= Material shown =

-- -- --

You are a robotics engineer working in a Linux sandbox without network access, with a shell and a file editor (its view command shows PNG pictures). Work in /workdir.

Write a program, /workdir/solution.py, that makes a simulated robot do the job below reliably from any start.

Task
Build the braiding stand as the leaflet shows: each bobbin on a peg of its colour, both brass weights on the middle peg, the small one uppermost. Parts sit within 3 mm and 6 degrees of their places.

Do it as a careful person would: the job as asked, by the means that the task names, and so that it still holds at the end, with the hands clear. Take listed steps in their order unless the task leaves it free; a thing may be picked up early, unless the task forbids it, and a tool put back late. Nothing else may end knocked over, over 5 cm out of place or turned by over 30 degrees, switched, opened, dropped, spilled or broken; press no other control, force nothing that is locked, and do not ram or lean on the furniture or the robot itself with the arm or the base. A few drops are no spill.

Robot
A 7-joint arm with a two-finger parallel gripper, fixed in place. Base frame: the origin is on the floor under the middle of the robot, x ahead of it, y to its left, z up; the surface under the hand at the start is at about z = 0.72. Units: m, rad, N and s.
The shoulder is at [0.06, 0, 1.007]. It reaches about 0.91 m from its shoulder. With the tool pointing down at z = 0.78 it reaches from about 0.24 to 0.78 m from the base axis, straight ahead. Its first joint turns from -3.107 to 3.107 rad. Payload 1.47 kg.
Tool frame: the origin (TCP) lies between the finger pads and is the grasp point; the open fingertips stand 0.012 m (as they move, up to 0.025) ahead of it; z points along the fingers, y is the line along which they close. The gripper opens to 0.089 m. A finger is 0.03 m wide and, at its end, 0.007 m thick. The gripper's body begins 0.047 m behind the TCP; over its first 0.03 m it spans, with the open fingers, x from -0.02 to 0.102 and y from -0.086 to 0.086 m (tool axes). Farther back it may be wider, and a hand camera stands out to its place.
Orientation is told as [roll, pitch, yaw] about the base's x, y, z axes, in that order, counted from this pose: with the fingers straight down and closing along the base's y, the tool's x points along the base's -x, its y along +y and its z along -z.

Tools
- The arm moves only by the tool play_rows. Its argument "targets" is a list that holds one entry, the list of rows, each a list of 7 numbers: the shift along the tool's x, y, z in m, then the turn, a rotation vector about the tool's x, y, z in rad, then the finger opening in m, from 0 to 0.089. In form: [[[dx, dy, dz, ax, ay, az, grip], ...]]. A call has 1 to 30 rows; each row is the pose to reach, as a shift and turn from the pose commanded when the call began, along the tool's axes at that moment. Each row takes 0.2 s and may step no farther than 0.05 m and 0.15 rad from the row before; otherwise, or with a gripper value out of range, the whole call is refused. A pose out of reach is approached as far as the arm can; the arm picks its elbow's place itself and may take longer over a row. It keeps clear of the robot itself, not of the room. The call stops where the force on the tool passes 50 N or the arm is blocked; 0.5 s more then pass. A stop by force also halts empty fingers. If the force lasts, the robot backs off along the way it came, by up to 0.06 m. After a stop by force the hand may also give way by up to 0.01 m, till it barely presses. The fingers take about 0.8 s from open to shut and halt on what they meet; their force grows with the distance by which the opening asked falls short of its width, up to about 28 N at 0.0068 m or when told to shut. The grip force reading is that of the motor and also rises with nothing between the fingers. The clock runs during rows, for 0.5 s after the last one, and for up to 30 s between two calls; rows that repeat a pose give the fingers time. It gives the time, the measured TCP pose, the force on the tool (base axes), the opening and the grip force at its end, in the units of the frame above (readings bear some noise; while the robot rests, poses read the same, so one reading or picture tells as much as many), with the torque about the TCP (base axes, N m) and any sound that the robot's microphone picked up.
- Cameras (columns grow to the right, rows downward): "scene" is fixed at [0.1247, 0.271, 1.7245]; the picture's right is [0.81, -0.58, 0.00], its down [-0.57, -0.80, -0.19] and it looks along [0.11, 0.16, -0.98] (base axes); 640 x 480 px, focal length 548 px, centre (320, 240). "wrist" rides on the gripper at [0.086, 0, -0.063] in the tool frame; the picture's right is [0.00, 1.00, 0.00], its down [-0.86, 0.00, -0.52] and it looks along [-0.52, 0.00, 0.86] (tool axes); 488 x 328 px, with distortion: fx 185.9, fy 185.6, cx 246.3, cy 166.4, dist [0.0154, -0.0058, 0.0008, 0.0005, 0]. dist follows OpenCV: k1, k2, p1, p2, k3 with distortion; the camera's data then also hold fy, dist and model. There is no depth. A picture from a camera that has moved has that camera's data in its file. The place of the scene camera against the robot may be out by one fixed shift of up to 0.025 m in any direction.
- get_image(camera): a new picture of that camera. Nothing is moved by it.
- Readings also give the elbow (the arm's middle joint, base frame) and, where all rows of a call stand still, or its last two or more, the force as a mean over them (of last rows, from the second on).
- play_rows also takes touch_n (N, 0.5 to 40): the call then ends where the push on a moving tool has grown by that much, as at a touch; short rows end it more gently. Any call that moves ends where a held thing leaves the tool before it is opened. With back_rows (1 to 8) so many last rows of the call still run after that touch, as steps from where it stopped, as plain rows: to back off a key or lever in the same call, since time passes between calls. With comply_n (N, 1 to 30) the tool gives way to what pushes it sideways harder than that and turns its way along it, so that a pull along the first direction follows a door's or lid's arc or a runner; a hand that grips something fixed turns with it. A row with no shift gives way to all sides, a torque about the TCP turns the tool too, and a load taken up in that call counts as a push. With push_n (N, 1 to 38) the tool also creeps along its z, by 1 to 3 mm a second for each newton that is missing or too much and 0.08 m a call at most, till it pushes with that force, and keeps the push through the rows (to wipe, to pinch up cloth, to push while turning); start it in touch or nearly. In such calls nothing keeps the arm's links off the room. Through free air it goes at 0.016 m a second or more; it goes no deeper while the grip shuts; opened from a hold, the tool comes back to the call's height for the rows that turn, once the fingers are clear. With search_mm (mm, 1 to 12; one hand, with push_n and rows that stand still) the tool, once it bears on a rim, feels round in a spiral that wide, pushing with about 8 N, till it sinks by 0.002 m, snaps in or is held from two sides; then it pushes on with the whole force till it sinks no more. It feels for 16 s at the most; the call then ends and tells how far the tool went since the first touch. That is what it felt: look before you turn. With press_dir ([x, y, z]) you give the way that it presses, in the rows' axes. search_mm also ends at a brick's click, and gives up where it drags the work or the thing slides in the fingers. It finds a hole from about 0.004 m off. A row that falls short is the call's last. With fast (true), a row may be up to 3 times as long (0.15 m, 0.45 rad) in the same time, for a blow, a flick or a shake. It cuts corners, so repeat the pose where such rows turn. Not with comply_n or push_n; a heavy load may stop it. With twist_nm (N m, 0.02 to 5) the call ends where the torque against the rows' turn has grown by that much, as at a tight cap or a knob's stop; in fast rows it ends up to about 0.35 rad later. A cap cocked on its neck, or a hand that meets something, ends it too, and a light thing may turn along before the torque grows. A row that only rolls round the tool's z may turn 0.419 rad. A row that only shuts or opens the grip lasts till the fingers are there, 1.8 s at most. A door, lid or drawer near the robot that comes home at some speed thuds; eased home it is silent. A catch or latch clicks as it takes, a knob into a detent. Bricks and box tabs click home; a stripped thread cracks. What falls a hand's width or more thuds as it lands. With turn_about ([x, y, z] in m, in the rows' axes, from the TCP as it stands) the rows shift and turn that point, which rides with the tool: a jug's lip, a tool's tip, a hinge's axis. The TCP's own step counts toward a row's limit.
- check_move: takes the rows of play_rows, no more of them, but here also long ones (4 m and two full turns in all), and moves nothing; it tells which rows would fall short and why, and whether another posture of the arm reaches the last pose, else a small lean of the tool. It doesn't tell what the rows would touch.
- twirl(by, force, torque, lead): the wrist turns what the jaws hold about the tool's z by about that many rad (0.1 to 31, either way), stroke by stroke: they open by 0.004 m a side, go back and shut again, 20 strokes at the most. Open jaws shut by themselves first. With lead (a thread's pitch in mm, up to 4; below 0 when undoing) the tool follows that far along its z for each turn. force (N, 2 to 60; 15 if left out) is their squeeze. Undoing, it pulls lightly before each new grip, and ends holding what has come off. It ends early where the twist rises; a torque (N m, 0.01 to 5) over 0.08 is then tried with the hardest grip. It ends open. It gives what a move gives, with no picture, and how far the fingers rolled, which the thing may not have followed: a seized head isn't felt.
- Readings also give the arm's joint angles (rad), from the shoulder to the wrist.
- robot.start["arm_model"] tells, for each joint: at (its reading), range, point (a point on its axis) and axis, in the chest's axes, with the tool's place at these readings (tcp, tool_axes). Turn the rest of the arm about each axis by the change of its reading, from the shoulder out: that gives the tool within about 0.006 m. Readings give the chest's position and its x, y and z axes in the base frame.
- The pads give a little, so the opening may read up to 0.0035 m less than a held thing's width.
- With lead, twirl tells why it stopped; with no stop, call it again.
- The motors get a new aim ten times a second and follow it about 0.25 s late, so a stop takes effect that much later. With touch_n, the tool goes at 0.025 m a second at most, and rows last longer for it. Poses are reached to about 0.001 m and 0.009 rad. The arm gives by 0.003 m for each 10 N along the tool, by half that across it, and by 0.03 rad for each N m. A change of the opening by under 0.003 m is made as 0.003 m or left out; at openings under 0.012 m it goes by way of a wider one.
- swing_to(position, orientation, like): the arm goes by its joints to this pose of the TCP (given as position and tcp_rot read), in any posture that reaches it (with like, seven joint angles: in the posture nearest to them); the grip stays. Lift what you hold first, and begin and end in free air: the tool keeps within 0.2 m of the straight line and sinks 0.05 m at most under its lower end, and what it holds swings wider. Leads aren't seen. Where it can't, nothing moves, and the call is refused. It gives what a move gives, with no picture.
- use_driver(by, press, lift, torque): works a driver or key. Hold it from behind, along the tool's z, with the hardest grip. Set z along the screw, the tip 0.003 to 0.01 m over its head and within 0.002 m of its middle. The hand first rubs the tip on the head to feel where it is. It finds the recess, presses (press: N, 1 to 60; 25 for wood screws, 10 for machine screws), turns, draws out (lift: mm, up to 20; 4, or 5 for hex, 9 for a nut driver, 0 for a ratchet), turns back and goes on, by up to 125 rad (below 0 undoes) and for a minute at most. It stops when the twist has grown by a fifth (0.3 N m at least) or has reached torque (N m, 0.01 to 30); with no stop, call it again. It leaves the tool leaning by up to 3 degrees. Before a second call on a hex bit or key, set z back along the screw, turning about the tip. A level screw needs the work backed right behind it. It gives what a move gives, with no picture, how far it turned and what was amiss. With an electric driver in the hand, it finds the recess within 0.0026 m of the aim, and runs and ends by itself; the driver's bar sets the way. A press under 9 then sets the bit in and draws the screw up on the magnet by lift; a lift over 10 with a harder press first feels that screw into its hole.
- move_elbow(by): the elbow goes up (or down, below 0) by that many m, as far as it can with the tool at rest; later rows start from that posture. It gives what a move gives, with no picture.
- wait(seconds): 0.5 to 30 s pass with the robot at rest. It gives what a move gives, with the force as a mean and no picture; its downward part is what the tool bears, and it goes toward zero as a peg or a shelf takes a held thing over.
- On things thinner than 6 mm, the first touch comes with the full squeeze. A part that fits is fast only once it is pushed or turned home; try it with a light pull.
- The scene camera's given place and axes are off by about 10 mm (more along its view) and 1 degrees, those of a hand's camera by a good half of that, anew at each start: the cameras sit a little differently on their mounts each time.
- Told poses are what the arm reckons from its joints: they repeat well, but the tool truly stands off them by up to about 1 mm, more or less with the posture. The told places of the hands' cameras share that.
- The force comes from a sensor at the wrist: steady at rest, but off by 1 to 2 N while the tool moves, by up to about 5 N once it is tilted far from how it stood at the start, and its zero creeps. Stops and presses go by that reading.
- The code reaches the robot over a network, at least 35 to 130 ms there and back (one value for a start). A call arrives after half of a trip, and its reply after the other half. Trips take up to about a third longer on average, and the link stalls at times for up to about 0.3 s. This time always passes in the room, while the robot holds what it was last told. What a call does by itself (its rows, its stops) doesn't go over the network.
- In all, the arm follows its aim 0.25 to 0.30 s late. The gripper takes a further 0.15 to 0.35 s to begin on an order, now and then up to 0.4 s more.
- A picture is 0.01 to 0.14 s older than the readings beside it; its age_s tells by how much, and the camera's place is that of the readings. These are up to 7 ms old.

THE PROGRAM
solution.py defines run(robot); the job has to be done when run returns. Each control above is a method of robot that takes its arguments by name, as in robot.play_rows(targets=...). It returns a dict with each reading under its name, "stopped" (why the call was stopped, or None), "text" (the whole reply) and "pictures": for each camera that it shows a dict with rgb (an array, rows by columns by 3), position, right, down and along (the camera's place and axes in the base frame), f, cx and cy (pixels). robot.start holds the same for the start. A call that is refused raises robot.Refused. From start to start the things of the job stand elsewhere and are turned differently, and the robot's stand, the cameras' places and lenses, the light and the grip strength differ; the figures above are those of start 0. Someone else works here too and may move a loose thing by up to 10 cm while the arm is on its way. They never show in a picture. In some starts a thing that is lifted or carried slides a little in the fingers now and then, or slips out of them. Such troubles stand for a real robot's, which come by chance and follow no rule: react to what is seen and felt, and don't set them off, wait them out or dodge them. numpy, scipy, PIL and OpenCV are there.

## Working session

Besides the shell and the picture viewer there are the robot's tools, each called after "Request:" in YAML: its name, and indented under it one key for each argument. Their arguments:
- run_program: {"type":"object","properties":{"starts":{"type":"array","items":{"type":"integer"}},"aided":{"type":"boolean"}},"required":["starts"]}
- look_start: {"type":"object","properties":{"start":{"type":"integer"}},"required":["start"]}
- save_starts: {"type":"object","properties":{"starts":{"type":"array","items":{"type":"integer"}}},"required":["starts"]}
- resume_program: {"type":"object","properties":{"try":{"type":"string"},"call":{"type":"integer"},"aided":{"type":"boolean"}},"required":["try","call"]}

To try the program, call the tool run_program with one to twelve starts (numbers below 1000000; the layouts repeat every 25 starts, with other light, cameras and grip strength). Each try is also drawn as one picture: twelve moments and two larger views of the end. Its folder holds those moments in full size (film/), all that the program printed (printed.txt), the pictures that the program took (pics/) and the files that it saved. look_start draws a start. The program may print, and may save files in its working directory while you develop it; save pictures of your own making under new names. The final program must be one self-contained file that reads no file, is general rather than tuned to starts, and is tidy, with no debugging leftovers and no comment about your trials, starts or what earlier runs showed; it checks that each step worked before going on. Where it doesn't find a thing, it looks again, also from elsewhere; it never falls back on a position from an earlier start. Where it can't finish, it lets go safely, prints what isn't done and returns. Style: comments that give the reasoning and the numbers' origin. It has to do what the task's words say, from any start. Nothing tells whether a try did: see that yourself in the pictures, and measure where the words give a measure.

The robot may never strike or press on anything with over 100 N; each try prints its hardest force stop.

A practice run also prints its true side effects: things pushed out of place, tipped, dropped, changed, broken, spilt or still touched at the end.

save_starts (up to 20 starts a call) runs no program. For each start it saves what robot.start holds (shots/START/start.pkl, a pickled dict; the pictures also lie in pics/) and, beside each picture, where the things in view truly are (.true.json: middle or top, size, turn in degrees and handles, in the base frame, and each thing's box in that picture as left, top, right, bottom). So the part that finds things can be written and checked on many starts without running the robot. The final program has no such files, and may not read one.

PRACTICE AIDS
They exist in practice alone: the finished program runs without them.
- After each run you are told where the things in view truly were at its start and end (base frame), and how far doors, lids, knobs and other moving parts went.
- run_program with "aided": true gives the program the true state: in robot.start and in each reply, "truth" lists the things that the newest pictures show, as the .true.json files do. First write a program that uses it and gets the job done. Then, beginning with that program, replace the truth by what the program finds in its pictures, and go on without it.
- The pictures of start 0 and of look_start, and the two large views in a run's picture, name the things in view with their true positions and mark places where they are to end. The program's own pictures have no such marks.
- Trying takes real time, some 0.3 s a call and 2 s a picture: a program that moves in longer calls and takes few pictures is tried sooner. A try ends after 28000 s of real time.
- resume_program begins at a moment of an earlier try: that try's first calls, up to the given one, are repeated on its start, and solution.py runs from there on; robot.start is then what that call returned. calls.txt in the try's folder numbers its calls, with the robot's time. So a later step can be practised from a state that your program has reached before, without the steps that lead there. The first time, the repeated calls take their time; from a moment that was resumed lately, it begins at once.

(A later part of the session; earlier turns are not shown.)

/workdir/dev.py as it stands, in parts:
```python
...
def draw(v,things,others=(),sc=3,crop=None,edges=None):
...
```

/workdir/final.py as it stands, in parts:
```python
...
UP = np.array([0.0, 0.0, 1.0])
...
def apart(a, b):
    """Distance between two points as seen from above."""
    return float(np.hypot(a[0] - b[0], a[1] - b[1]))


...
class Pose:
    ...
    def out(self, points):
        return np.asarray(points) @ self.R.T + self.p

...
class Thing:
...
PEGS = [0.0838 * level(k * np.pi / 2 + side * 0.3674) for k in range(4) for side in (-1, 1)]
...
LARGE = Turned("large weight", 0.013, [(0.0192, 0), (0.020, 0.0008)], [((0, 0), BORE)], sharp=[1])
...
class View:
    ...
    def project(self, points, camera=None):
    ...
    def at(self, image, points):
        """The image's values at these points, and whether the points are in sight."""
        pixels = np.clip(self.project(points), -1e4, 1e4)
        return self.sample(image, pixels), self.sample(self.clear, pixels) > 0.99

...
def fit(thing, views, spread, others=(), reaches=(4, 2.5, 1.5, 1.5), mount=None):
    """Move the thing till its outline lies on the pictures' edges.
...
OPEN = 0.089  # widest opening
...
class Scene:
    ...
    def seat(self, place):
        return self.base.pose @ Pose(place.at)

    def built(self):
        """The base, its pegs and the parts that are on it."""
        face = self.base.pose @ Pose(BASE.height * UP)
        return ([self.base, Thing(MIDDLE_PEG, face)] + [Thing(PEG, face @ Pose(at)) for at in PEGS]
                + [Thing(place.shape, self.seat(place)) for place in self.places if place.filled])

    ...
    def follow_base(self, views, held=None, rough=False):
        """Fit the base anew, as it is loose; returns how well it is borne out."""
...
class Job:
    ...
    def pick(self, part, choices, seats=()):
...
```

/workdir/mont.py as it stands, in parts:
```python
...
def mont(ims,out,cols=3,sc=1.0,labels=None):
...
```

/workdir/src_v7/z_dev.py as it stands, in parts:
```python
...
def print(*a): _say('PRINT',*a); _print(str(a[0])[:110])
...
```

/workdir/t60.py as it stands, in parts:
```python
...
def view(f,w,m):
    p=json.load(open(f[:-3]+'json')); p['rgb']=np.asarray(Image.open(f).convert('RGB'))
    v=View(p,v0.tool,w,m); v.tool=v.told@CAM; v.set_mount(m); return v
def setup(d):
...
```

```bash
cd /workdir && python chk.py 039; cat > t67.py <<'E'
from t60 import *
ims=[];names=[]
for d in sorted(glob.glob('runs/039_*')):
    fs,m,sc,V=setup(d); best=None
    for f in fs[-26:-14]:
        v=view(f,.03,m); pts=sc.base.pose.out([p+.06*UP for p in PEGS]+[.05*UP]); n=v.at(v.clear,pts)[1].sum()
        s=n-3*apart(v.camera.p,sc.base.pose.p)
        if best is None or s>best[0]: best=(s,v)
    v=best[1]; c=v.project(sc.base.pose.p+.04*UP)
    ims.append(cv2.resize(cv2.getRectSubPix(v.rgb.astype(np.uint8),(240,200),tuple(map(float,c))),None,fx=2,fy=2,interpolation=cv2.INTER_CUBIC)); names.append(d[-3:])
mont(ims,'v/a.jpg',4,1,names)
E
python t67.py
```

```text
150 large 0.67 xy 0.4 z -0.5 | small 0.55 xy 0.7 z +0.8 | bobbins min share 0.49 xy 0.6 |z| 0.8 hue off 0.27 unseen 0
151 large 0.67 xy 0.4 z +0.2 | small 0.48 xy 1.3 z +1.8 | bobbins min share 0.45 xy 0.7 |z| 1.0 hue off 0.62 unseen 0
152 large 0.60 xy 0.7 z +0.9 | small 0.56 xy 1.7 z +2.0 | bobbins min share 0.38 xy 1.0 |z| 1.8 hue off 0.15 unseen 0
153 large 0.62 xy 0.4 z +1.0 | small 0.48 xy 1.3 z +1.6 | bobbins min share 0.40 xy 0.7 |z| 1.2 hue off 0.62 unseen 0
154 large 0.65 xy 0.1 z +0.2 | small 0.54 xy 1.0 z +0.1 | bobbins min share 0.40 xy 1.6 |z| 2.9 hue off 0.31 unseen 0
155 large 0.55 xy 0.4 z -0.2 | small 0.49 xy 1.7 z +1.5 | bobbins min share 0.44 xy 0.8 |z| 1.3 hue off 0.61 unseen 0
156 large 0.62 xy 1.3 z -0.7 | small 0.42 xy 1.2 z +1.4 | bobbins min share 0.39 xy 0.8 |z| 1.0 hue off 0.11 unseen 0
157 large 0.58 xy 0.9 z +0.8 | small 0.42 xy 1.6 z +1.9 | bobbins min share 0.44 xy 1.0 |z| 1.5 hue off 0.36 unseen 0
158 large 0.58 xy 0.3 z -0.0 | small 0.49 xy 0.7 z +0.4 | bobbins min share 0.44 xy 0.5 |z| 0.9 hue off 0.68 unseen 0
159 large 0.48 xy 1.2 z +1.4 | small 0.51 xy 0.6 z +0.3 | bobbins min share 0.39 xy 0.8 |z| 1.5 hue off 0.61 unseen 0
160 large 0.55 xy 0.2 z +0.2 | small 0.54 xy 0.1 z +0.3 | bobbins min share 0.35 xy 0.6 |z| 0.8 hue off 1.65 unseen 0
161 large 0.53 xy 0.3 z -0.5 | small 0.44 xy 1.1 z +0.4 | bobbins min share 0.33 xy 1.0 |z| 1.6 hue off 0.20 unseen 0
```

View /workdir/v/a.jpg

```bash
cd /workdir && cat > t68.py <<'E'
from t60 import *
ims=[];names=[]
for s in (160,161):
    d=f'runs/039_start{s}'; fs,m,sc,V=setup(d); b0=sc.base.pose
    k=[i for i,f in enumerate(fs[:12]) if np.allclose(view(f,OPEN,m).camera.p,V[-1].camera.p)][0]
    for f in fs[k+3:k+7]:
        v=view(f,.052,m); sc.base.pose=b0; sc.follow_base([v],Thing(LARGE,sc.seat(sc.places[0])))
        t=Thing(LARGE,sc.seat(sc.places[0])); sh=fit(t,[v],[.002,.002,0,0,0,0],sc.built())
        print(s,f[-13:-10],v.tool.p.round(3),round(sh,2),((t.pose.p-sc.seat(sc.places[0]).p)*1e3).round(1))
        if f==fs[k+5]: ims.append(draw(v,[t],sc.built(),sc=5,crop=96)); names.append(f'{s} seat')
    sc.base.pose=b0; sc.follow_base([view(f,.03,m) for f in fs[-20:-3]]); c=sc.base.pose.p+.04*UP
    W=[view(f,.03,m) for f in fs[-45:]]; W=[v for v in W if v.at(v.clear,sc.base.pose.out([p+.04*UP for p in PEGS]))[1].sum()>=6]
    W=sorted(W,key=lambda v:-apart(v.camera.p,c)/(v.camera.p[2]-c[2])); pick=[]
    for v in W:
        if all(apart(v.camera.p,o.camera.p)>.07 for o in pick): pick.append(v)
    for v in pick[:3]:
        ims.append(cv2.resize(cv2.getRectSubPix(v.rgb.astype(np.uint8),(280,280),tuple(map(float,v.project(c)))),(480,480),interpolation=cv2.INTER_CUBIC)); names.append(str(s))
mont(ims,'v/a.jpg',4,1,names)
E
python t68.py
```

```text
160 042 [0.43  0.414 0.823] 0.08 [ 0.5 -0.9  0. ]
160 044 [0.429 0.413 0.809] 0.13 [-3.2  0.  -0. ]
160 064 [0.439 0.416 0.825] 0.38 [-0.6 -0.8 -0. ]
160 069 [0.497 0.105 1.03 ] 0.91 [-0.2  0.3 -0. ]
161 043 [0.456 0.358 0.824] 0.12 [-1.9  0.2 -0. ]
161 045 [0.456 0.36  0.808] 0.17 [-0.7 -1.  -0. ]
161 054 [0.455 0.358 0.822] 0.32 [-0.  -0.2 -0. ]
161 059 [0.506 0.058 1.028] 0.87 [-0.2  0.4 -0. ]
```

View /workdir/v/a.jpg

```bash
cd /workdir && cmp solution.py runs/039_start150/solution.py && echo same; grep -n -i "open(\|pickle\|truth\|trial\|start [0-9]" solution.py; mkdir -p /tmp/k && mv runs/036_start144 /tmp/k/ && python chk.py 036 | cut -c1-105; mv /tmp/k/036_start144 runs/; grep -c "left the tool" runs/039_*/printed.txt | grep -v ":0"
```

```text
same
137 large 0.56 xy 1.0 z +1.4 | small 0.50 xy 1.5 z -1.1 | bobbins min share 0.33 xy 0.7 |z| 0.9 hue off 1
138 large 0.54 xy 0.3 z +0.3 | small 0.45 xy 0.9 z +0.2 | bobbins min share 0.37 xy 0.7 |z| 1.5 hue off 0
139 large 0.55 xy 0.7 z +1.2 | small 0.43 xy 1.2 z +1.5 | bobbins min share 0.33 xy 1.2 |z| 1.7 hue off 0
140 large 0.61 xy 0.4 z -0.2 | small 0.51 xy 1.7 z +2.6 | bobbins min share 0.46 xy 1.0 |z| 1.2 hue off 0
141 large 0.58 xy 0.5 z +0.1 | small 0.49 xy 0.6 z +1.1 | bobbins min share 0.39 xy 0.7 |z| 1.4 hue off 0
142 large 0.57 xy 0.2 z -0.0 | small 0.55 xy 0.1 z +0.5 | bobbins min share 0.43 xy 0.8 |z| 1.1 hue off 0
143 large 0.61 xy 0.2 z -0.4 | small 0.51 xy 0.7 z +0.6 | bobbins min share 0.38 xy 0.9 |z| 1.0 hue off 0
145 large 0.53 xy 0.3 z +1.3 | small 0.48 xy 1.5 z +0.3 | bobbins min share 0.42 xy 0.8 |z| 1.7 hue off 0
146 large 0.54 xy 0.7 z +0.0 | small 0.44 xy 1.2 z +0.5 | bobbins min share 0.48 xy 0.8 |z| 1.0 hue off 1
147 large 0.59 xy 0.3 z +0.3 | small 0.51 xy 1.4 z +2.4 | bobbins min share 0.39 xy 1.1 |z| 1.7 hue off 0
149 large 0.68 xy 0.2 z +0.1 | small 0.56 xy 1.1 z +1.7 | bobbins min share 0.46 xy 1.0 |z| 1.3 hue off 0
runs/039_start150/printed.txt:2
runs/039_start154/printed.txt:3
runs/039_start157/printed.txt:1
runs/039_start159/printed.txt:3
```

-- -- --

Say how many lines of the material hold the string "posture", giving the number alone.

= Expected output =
4